A Million Ways to Die in the West's gag reel is a million times better than MacFarlane's film
Seth MacFarlane might've been flying high off Ted's success, but A Million Ways to Die in the West brought him back down to Earth. The tale of a cowardly sheepherder who finds his courage after meeting beautiful women, ingesting peyote, and getting into trouble with an infamous outlaw, it's the sort of movie one sees when absolutely nothing else intrigues. MacFarlane is at his laziest here, and as such, his most boring. Quite a bit of the film feels like the sort of story a MacFarlane fanboy of 16 might write, replete with laxative jokes and ham-handed attempts at romance. It's not just dull — it's indulgent.

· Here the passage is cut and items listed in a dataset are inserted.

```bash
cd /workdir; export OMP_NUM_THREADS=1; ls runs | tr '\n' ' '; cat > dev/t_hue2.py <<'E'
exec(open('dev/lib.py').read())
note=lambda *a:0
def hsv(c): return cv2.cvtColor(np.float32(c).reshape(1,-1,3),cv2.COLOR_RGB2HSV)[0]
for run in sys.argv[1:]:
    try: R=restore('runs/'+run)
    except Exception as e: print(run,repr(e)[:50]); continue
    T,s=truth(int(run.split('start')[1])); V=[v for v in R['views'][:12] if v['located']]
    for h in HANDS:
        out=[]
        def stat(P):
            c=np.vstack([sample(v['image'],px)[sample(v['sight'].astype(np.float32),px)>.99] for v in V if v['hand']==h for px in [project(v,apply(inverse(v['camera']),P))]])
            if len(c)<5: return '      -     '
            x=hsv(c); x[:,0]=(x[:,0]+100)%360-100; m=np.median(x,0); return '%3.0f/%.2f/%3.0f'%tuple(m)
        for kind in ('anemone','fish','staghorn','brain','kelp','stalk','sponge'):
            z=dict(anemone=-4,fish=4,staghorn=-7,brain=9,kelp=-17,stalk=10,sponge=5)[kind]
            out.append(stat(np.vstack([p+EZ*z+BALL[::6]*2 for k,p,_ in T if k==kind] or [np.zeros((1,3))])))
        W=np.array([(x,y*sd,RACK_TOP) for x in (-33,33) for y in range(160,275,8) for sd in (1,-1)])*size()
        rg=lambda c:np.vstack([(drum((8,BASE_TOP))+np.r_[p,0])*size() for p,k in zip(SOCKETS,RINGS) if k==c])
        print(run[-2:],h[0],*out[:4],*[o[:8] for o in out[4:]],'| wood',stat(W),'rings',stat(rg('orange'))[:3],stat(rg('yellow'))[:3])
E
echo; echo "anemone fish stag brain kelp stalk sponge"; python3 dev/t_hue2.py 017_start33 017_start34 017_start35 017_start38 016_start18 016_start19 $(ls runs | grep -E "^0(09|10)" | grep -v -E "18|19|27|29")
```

But in compiling a gag reel for the movie, MacFarlane managed to create a far funnier comedy by complete accident. Charlize Theron curses explosively every time she flubs a line. A phone goes off, trilling hilariously against the scrupulously 19th-century backdrop. Plus, a dance in a barn mixes modern dance moves and lyrics about the virtues of growing a mustache to perfectly absurdist effect. Nothing in the gag reel feels as labored as the movie itself. There's an easy comedy to it, borne along the current of talented actors having fun together, that the film dearly needed. If you're going to cast Sarah Silverman, Alex Borstein, and Neil Patrick Harris, yet somehow leave their best bits in the bloopers ... well, you deserve the mediocre reviews you get.